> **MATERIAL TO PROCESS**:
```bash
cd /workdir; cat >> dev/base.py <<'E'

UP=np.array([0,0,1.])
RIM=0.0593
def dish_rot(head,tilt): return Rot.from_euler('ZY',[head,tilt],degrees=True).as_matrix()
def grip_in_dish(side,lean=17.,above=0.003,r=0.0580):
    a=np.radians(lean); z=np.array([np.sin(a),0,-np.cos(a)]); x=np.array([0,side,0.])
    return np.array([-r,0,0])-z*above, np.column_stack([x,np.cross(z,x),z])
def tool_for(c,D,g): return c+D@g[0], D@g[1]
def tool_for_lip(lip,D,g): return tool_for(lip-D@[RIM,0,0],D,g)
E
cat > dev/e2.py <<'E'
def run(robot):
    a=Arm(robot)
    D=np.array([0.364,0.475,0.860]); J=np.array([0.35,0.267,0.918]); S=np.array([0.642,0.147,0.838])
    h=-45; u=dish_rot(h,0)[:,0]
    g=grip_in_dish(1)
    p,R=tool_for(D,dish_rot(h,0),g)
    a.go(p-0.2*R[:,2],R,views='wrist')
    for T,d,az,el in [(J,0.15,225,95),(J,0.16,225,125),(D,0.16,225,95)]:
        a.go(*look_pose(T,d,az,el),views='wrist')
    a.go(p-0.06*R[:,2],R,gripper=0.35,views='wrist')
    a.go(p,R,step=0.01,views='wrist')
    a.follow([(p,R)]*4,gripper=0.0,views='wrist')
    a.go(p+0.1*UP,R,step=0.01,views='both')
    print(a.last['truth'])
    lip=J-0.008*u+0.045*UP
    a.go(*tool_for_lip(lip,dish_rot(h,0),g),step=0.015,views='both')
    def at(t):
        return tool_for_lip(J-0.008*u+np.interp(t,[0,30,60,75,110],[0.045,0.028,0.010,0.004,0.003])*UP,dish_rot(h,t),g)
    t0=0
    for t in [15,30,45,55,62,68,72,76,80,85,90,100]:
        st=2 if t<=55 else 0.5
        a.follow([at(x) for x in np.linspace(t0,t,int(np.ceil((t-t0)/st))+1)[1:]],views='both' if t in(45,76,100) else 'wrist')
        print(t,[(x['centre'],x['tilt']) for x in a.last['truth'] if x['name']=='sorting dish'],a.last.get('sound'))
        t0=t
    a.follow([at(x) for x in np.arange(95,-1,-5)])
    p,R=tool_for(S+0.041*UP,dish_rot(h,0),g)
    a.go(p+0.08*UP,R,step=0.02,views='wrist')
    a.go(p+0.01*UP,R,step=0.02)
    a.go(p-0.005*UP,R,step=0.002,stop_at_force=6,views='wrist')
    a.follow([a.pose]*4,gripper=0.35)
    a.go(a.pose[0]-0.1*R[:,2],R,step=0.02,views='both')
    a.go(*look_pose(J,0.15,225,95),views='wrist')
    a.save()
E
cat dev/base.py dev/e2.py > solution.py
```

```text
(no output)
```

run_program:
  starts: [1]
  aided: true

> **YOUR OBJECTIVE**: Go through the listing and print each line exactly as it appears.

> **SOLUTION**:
```bash
cd /workdir; cat >> dev/base.py <<'E'

UP=np.array([0,0,1.])
RIM=0.0593
def dish_rot(head,tilt): return Rot.from_euler('ZY',[head,tilt],degrees=True).as_matrix()
def grip_in_dish(side,lean=17.,above=0.003,r=0.0580):
    a=np.radians(lean); z=np.array([np.sin(a),0,-np.cos(a)]); x=np.array([0,side,0.])
    return np.array([-r,0,0])-z*above, np.column_stack([x,np.cross(z,x),z])
def tool_for(c,D,g): return c+D@g[0], D@g[1]
def tool_for_lip(lip,D,g): return tool_for(lip-D@[RIM,0,0],D,g)
E
cat > dev/e2.py <<'E'
def run(robot):
    a=Arm(robot)
    D=np.array([0.364,0.475,0.860]); J=np.array([0.35,0.267,0.918]); S=np.array([0.642,0.147,0.838])
    h=-45; u=dish_rot(h,0)[:,0]
    g=grip_in_dish(1)
    p,R=tool_for(D,dish_rot(h,0),g)
    a.go(p-0.2*R[:,2],R,views='wrist')
    for T,d,az,el in [(J,0.15,225,95),(J,0.16,225,125),(D,0.16,225,95)]:
        a.go(*look_pose(T,d,az,el),views='wrist')
    a.go(p-0.06*R[:,2],R,gripper=0.35,views='wrist')
    a.go(p,R,step=0.01,views='wrist')
    a.follow([(p,R)]*4,gripper=0.0,views='wrist')
    a.go(p+0.1*UP,R,step=0.01,views='both')
    print(a.last['truth'])
    lip=J-0.008*u+0.045*UP
    a.go(*tool_for_lip(lip,dish_rot(h,0),g),step=0.015,views='both')
    def at(t):
        return tool_for_lip(J-0.008*u+np.interp(t,[0,30,60,75,110],[0.045,0.028,0.010,0.004,0.003])*UP,dish_rot(h,t),g)
    t0=0
    for t in [15,30,45,55,62,68,72,76,80,85,90,100]:
        st=2 if t<=55 else 0.5
        a.follow([at(x) for x in np.linspace(t0,t,int(np.ceil((t-t0)/st))+1)[1:]],views='both' if t in(45,76,100) else 'wrist')
        print(t,[(x['centre'],x['tilt']) for x in a.last['truth'] if x['name']=='sorting dish'],a.last.get('sound'))
        t0=t
    a.follow([at(x) for x in np.arange(95,-1,-5)])
    p,R=tool_for(S+0.041*UP,dish_rot(h,0),g)
    a.go(p+0.08*UP,R,step=0.02,views='wrist')
    a.go(p+0.01*UP,R,step=0.02)
    a.go(p-0.005*UP,R,step=0.002,stop_at_force=6,views='wrist')
    a.follow([a.pose]*4,gripper=0.35)
    a.go(a.pose[0]-0.1*R[:,2],R,step=0.02,views='both')
    a.go(*look_pose(J,0.15,225,95),views='wrist')
    a.save()
E
cat dev/base.py dev/e2.py > solution.py
```

```text
(no output)
```

run_program:
  starts: [1]
  aided: true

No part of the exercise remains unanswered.